4. An organic fertilizer batching device according to claim 3, characterized in that: The discharge assembly (3) includes a conveying pipe (301), the outer surface of which is connected to the flange at the other end of the discharge pipe (16). A rotating shaft (302) is provided inside the conveying pipe (301), and a spiral blade (303) is provided on the outer surface of the rotating shaft (302). One end of the conveying pipe (301) is detachably connected to a bearing seat (304), and one end of the rotating shaft (302) passes through the bearing seat (304). The rotating shaft (302) and the bearing seat (304) are connected by a snap-fit. The other end of the conveying pipe (301) is detachably connected to a servo motor (305). The output end of the servo motor (305) passes through one side of the conveying pipe (301) and is snapped into the interior of the rotating shaft (302). A discharge pipe (306) is provided on the outer surface of the conveying pipe (301) near the bearing seat (304).
5. An organic fertilizer batching device according to claim 1, characterized in that: The number of the arc-shaped scrapers (4) is two. The two arc-shaped scrapers (4) are symmetrically arranged with the vertical center line of the mixing tank (1) as the axis of symmetry, and the outer surfaces of the two arc-shaped scrapers (4) are in contact with the inner wall of the mixing tank (1).
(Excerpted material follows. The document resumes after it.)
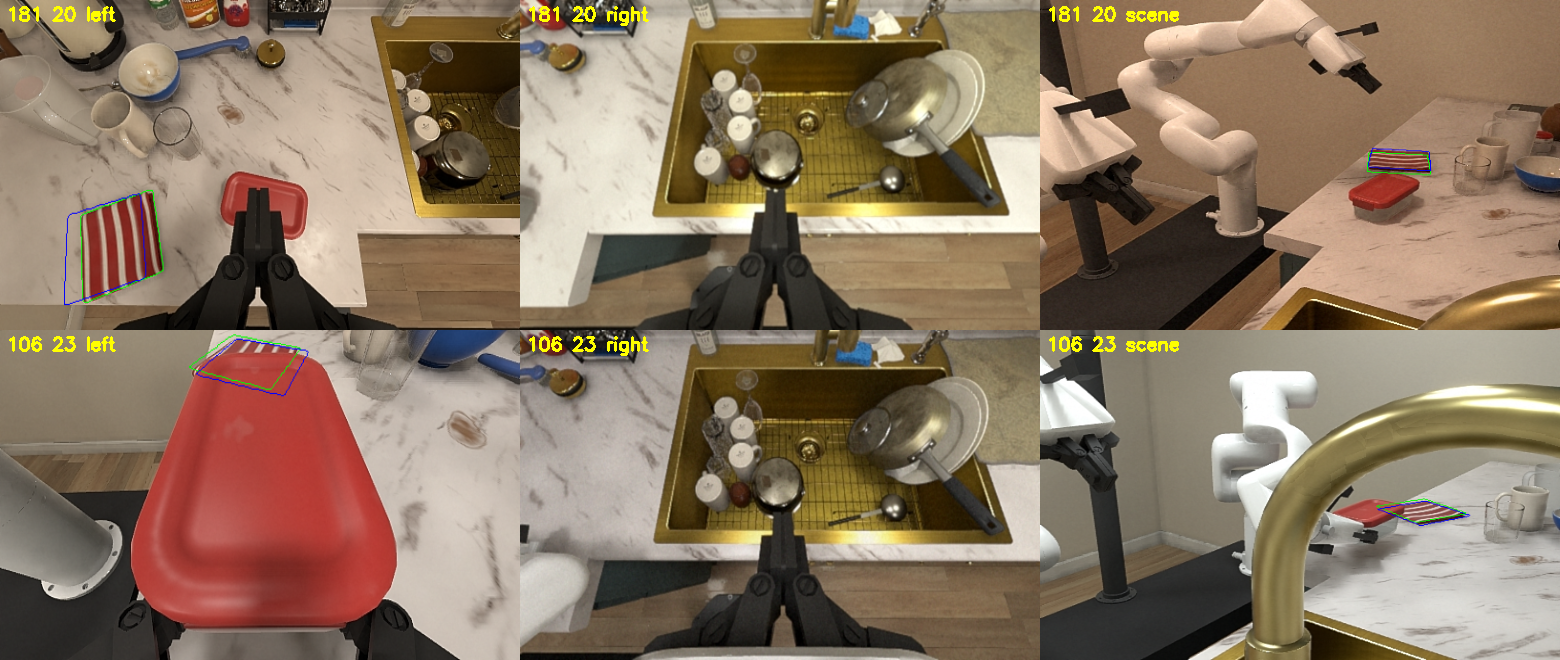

6. An organic fertilizer batching device according to claim 1, characterized in that: The upper surfaces of the mixing tank (1) and the sealing cover (2) are provided with a plurality of through holes, and each of the through holes is provided with a fastening bolt (17) through it, and one end of each fastening bolt (17) is threadedly connected to a fastening nut (18).
7. An organic fertilizer batching device according to claim 1, characterized in that: The sealing cover (2) has a feed pipe (19) on the side of its upper end near the drive motor (8) and away from the negative pressure exhaust fan (9).
8. An organic fertilizer batching device according to claim 1, characterized in that: The outer surface of the control box (15) is provided with a control button (20), and a warning light (21) is provided on the side of the outer surface of the control box (15) near the control button (20).